Resisting Patriarchy

The phrase "patriarchal bargain" is used by Kandijyoti (1988) to describe how women in a specific community plan within a set of practical limitations depending on numerous characteristics like caste, class, and ethnicity. Patriarchal agreements have a significant impact on how women perceive themselves in terms of their gender and how they respond to persecution. This patriarchal bargain, however, is not eternal and is rather sensitive to historical change, opening up fresh fronts for conflict and a rethinking of gender roles (p. 275).
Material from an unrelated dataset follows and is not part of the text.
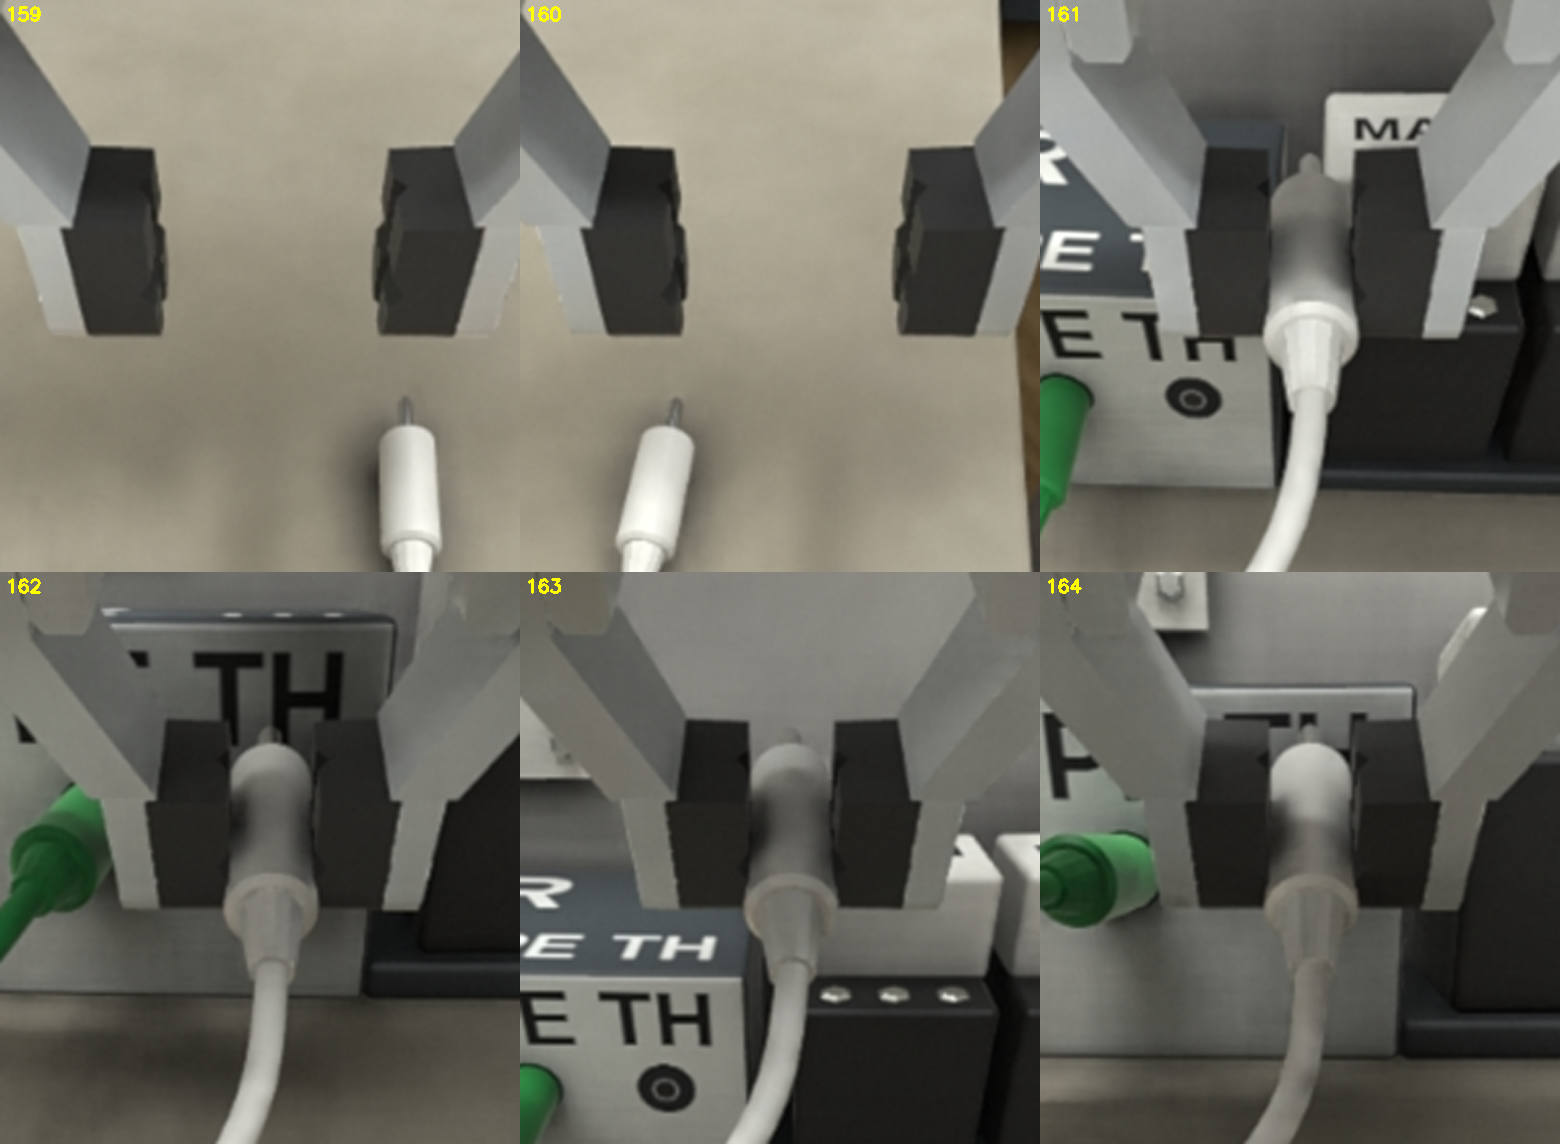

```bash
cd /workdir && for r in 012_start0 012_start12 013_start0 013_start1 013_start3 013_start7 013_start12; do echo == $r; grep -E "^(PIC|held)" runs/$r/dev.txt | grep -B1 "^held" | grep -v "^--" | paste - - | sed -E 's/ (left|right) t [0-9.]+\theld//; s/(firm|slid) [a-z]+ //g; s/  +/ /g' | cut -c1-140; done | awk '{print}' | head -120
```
The choice to oppose patriarchy is a difficult one. It goes much beyond simply giving up or assimilating into the culture at large. The position that women occupy in negotiating with daily reality is determined by how they situate themselves in relation to patriarchy and how they make decisions that consistently challenge or oppose patriarchal norms. Resistance can occur in a variety of social, political, and cultural contexts. For instance, as Ruby (2003) argues, there are many different ways to oppose patriarchal cultural values. These include supporting gay marriage, marrying a man while keeping one's own name, challenging the institution of marriage and monogamy, choosing not to have children, practising celibacy, choosing an alternative sexual orientation, having children outside of wedlock, etc. She goes on to say that one way to combat patriarchy is to fight it while living within it. The goal is to continuously look for, probe into, and confront the institutions of male dominance and privilege in society.

Summary

The post sought to understand the countless experiences of men and women in a variety of circumstances through the theorization of patriarchy in addition to highlighting the fact that patriarchy exists everywhere. It is well known that patriarchy has historical roots. Although the term "patriarchy" was originally intended to refer to the father's or the eldest male member's absolute dominance over the other male members of the family, it is now used somewhat differently. Today, it is used not only as a descriptive term but also as an analytical category that describes the key elements of authority and power in any social organisation. Different feminists have made various attempts to comprehend and define the term patriarchy. Marxist feminists have examined women's subordination in relation to the structure of modes of production, whereas radical feminists have concentrated on the system of male dominance and women's subordination. Patriarchies come in many different shapes and operate at various levels and to different degrees. It's crucial to recognise that patriarchy does not exist in a vacuum; rather, it refers to a broad set of social behaviours that interact with the institutions of caste, class, race, religion, and area in order to oppress and take advantage of women. Continuing from Sylvia Walby, patriarchy is both public and private. The extraction and exploitation of women's labour is what causes the most conflict between capitalism and patriarchy. Women continuously attempt to bargain and negotiate with patriarchal systems within the bounds of a particular society since fighting patriarchy is a difficult undertaking.